What's the difference between a Hard Brexit and a Soft Brexit?

The June 23 referendum result sent Britain heading towards the EU’s exit door.

But no country has left the EU before. What does it mean to quit as a members state?

Do we stay in stay in the single market or do we cut loose completely?

Two key options have emerged:

1. The Soft Brexit

Norway never joined the European Union but it is a full member of the single market and thus faces no tariffs. It belongs to the European Free Trade Association, alongside Iceland, Liechtenstein and Switzerland.

Switzerland (left) and Norway (right) are not EU members but have negotiated deals

What stops Norway being an attractive model for eurosceptics is that it has to make a contribution towards the EU Budget and accept free movement of workers.

Nevertheless, it is a priority for many people in the UK that the country secures full access to the single market, either through full membership or some form of deal.

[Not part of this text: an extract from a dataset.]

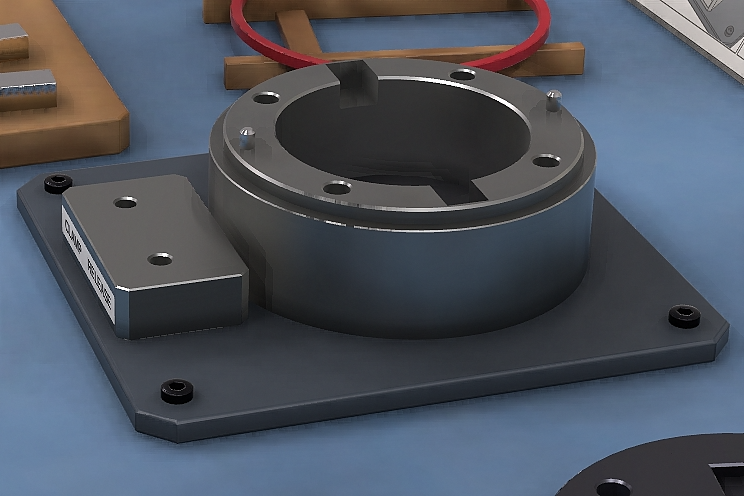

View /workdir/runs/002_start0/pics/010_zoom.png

Brexit Secretary David Davis’ refusal on Thursday to rule out paying to “get the best possible access for goods and services to the European market” was seen as sign that the UK Government’s position may be softening.

2. The Hard Brexit

This involves pulling out of the EU without securing special access to its markets for goods and services.

The UK would rely on World Trade Organisation rules in its dealing with its former EU partners. It could face 10% tariffs on exports and more checks and bureaucracy at ports and borders, potentially making it harder for exporters to make “just in time” deliveries.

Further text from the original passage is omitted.